Thiam: Around,…see I came in the 60’s. Camara must have come right after the independence, a year before. But the difference between me and Camara is that, he came in and stopped in New York. He was wrapped up in the New York environment. At that time also Olatunji himself, from Nigeria, was looking into what he could do to bring something that was new to the country. And he was mostly around the Atlanta area. Olantunji first noticed the attention the drum was getting. (You know, if you read American history the drum was banned down in New Orleans; they didn’t want them to touch the drums because people could communicate with the drums.) Anyway, Olatunji saw the opportunities then and started recording. But he was only dealing with Nigerian culture. That was what he understood the best. Then there were drummers from Guinea. When the Drum Ballet Guinea was touring they came to all major cities. So people saw the djembe as beautiful but after that it was over. It came and went. They didn’t know where to find it.
    Camara also played a great role in popularizing the instrument. At the time Madame Dunham brought him she had dance schools on 42nd street. He stayed there with her, doing classes. She was incorporating Haitian movement and African, and she needed a drummer to link them. And when Olatunje started Drums of Passion he used Camara for some of the tracks of the record. Columbia said ‘this is great,’ so they recorded Drums of Passion. And then ‘Laji moved to work with Olatunje. Then he started to incorporate Charlie Parker. Later, these jazz players started to come in to find out what they could learn from the African drummers. My opinion is that Camara got trapped in that system. I don’t think he has moved around much since he’d been here, he’s still in New York.
    The difference for me, when Katherine Dunham brought me here, was that I was trapped with the militants and this led to new discoveries in intellectual and political environments. These exposures paved way for many other opportunities to expose the djembe to many people around the US and other parts of the globe

Mundundu: Olatunji. That’s the name you hear here, when people talk about career African musicians.

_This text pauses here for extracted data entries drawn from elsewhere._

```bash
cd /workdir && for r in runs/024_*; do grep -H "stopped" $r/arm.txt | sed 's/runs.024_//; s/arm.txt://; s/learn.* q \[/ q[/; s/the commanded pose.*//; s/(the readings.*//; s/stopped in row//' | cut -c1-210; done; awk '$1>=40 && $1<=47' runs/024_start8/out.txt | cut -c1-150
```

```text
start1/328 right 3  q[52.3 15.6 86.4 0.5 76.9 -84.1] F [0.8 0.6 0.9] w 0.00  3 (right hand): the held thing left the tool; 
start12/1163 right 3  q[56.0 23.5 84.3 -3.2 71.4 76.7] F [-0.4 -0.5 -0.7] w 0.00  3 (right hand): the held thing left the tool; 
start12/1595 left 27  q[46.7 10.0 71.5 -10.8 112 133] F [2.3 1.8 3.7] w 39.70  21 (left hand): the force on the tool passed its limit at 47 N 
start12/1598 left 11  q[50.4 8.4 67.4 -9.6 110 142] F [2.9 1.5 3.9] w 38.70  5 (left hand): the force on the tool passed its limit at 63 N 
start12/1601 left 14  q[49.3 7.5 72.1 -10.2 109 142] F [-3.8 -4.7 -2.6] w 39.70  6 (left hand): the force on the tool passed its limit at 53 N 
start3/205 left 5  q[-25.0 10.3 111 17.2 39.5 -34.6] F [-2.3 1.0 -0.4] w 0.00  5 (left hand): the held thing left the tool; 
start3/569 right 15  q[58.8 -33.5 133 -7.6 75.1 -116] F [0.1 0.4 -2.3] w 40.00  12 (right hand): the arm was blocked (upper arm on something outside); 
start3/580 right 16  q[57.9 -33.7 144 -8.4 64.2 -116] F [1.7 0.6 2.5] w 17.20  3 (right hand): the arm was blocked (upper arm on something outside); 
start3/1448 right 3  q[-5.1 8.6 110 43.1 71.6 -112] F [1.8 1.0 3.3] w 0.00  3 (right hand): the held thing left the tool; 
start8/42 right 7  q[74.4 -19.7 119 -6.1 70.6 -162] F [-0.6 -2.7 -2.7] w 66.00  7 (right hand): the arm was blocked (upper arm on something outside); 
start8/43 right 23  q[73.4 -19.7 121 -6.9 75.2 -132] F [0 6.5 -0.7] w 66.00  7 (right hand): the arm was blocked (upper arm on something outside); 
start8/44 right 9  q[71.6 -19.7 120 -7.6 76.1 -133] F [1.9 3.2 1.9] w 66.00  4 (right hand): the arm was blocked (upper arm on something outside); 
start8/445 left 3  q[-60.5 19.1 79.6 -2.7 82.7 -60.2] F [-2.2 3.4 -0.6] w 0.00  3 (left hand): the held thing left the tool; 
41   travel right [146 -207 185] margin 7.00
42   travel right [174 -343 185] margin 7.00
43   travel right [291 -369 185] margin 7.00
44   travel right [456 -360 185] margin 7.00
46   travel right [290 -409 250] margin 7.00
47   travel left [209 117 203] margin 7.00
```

Thiam: That’s because of the exposure Olatunji got from the record he did with Columbia, Drums of Passion. He did a song called ‘Akiwawa.’ It made Olatunji. Akiwawa a la kehinde,...O se, o se o, o se o..." So you have three people who came, Olatunje, Alhaji Camara, then I came.

Fred O: But in this area, the St. Louis area, did anybody or group come before you?

Thiam: No, no.

Mundundu: That’s really amazing. Today when you talk about African music in the United States it is the traditional music which is most popular; and in people’s minds when they talk African music they see the djembe. So the djembe has gained a lot of respect, a lot of value. For some people if you bring any kind of instruments, they just won’t go with any other drums unless they see the djembe.